My son and I just had a conversation about this the other day. He's in the "this is useless; when will I ever use this?" phase. I told him it's a little like energy. Energy cannot be created or destroyed. He has to gather energy from other sources in order to make his own spark. And he'll never know what combination of energy sources will make that spark until the moment it happens.

The more energy gathering he does, the more potential creative energy he has.

On Constraints

Another day we were driving to the swimming pool for practice. This son, who is always coming up with fantastical solutions to everyday problems, said, “Wouldn’t it be great if we could earth-bend a bridge all the way to the swimming pool?”

I countered, “Wouldn’t it be great if we could bend the earth so that wherever we wanted to be was suddenly just a step away?”

Let’s talk about the word fantastical, shall we? It means “conceived by an unrestrained imagination.” The word I want to focus on is “unrestrained.”

God is the ultimate Creator.
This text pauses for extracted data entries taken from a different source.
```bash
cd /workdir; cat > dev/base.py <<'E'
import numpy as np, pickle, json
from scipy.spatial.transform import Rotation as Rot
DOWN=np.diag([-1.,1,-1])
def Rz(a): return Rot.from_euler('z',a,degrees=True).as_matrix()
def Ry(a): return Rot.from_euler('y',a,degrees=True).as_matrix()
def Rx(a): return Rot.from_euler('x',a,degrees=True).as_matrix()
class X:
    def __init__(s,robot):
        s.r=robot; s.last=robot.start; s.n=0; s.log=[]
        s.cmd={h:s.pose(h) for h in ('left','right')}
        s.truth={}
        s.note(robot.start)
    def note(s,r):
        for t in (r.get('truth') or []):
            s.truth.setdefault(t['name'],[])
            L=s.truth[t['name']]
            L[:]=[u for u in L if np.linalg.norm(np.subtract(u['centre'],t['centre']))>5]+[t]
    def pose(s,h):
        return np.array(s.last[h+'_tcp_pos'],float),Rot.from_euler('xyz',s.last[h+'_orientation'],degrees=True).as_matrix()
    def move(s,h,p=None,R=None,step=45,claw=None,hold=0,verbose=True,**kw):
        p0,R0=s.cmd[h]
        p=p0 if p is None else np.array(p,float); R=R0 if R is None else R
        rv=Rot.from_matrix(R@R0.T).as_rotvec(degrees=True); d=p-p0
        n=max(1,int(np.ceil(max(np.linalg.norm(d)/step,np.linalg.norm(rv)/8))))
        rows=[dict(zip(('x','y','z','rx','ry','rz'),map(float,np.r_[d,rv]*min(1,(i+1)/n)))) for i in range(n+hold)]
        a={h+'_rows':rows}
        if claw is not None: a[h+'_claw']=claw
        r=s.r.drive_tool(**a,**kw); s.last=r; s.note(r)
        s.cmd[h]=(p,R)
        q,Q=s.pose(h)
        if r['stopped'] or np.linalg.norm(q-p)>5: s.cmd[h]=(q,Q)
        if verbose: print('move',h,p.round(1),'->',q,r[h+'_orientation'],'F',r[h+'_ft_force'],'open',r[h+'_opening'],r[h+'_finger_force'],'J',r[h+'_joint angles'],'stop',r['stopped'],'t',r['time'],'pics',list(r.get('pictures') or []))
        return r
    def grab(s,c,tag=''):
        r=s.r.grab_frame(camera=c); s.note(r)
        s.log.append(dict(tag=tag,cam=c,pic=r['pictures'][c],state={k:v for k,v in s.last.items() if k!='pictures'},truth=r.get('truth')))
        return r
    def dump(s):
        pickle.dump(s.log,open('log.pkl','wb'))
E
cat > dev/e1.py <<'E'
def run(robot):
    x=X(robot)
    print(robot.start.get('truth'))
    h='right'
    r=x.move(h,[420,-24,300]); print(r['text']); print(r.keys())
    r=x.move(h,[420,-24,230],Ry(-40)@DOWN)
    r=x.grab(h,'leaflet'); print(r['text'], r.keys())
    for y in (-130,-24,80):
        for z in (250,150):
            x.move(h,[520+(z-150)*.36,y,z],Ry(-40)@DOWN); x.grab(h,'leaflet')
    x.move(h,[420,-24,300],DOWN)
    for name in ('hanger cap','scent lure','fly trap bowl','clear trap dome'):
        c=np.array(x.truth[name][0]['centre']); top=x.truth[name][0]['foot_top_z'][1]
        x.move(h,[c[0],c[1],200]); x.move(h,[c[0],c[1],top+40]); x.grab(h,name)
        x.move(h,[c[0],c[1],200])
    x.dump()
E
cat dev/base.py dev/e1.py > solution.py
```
He created staggering vastness (in its extent, proportions, quantity, and intensity). He created staggering minute-ness. He created staggering beauty in material, texture, form, color, and pattern. He created staggering diversity and variety.

Sheer excess, friends. There is nothing practical about a thousand of varieties of fruit.

Every day, by the witness of His own creation, I learn that God delights in creating.

But God also created constraints.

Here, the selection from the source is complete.